Signal generators built into the software allowed us to pre-program changes in the pre- and after-load. Figure 2C shows the results of a typical protocol. The data traces show that both pre- and after-load can indeed be varied in a controlled manner. The end-diastolic and end-systolic force relation are well described with a linear line in the region studied.

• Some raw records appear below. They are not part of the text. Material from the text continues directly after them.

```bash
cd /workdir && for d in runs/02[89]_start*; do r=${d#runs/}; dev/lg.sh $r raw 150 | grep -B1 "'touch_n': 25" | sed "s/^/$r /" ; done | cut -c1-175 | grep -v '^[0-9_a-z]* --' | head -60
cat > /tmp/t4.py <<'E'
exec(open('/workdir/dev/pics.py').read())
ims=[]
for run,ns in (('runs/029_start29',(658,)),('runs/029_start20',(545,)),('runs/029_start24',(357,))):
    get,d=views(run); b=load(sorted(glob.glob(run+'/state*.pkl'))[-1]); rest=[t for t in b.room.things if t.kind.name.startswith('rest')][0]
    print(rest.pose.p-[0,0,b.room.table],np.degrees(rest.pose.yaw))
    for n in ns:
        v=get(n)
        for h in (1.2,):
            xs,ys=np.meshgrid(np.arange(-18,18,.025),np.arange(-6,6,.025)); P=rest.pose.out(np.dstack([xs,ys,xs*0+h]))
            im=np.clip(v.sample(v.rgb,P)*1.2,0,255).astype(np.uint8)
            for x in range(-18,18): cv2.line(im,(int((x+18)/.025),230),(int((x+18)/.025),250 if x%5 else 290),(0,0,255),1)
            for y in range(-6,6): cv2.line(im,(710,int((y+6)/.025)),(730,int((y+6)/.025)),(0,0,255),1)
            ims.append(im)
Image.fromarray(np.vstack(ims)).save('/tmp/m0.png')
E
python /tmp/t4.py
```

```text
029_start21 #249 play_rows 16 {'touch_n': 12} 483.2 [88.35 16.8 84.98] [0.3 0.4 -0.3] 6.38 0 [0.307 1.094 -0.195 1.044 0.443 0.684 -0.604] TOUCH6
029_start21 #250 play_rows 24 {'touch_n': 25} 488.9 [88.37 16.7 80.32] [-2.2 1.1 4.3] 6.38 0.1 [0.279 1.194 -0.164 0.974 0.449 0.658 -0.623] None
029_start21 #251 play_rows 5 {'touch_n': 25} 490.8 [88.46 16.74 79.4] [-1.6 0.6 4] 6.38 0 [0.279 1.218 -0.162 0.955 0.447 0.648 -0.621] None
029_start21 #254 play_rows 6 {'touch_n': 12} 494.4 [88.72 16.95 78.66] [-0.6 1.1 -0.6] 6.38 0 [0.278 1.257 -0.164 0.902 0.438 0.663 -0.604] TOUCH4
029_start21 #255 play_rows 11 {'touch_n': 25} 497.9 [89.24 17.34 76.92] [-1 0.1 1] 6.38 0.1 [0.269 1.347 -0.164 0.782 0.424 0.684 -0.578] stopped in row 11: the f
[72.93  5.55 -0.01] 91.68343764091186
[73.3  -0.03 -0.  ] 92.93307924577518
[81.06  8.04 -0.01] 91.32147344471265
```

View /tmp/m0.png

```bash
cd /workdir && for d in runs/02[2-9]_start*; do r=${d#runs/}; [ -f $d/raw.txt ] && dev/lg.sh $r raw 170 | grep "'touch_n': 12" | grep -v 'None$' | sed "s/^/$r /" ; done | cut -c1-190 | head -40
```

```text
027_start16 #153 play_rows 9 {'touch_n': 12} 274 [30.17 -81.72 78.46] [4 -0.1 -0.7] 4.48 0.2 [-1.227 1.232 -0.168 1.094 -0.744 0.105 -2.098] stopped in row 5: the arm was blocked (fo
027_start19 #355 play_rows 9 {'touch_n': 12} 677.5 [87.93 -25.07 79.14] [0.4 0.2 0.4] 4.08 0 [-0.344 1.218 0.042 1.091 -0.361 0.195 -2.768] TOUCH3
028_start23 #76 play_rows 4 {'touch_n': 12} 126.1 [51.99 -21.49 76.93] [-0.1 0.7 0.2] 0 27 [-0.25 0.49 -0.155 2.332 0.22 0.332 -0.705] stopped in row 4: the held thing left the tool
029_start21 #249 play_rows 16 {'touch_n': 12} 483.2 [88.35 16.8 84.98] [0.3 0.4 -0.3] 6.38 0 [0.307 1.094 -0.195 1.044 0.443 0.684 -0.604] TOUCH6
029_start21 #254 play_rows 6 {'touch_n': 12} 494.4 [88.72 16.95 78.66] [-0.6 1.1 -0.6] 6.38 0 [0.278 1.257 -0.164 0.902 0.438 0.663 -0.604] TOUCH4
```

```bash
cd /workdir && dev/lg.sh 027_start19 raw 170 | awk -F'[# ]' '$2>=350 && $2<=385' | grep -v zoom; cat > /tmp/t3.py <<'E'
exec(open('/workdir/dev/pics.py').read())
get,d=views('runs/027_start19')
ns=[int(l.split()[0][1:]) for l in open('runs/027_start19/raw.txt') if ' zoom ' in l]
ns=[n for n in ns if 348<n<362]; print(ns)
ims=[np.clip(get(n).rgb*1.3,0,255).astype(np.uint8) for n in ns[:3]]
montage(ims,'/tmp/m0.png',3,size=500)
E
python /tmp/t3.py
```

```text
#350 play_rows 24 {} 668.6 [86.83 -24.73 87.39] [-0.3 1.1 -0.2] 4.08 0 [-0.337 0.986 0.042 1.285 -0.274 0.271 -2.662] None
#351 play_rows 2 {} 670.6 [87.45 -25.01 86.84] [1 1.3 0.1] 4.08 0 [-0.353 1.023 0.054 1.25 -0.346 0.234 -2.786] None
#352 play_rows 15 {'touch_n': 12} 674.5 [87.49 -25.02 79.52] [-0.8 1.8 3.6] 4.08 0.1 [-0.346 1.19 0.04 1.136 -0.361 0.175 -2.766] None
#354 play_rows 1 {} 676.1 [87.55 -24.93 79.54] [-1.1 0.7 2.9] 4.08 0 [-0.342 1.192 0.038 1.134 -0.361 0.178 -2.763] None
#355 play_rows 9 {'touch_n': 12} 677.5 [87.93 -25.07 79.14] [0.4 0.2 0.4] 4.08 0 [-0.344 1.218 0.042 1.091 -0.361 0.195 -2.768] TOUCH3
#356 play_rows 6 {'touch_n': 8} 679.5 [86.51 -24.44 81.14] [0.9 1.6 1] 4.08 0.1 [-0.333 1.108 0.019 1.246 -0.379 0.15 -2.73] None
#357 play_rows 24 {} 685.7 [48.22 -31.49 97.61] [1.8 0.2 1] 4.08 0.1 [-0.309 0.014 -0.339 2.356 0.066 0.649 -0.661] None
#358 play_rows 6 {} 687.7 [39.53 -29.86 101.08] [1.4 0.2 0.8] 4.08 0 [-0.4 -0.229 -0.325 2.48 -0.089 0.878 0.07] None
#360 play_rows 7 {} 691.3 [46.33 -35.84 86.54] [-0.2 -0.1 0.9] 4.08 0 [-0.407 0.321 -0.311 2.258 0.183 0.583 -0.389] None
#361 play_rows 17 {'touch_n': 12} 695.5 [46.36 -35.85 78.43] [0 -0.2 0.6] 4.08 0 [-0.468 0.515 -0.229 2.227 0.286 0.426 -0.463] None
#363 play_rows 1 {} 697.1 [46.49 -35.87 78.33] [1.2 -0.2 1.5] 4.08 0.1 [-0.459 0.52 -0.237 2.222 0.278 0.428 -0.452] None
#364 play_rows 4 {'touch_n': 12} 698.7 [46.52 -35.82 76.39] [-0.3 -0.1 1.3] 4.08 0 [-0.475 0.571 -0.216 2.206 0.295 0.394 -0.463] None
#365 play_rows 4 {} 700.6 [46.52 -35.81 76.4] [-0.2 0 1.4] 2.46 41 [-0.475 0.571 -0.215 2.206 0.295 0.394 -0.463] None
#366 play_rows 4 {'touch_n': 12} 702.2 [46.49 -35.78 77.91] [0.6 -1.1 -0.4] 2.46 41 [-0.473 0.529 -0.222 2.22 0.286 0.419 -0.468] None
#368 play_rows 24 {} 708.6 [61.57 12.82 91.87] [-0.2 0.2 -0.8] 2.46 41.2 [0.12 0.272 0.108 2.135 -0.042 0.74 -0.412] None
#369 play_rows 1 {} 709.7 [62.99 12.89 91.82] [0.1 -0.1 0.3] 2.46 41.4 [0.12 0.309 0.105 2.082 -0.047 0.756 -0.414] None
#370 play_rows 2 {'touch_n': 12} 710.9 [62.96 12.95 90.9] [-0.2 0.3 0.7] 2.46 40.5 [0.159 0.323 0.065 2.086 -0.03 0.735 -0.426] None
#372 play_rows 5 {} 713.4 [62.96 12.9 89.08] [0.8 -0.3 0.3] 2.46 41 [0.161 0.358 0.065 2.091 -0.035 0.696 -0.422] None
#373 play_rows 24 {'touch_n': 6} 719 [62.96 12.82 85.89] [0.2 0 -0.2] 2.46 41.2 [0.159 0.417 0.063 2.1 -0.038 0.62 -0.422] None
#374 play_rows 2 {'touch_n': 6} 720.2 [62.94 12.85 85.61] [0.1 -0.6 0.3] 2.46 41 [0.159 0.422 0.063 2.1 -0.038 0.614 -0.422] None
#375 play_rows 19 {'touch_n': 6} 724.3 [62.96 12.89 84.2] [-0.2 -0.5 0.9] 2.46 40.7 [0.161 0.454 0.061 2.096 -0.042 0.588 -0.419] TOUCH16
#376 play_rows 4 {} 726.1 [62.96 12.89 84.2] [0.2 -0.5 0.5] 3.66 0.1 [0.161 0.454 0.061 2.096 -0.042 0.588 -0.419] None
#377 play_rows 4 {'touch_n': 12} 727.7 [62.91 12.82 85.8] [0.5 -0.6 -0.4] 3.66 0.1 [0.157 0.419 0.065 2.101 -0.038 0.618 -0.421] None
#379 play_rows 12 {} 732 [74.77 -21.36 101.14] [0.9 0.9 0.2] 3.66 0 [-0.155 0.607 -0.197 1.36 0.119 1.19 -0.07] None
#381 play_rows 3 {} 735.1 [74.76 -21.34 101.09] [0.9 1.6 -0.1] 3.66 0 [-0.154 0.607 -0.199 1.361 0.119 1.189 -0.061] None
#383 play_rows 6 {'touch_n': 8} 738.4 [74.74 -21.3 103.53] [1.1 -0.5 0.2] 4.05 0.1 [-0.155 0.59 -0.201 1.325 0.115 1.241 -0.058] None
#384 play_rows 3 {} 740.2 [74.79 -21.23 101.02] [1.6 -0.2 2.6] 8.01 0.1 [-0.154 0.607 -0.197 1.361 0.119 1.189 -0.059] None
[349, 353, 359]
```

Furthermore, calculating the area within an FL cycle (or, in other words, by integrating the force loop as a function of length over a cardiac cycle), we can obtain the total mechanical work produced by the cardiomyocyte during the contraction-relengthening process (Figure 3A). This method allows us to study how the mechanical work may vary as a function of pre-load, after-load, and stimulation frequency. It is expected that, for very low or very high after-load values, the cycle would be predominantly isotonic or isometric, respectively, producing virtually no external mechanical work (Figure 3A). Therefore, for each value of pre-load force, there must exist an after-load force value for which the external mechanical work produced is maximal. To find the peak work, the work vs. after-load relation was fitted with a second-order polynomial. Figure 3B proves that our method is indeed capable to capture this feature (for more examples, see Supplementary material online, FigureS2). Knowing the pacing frequency, we can then quantify the power generated by a single cardiomyocyte, as shown in Figure 3C. The average peak power was 55.2 ± 20.5 pW (n = 10). Maximum work per loop was achieved at 4 Hz for 8 out of 10 cardiomyocytes; peak power was achieved at 6 Hz for 7 out of 10 cells. The maximal power generated by a single cardiomyocyte is thus achieved at physiological heart rates.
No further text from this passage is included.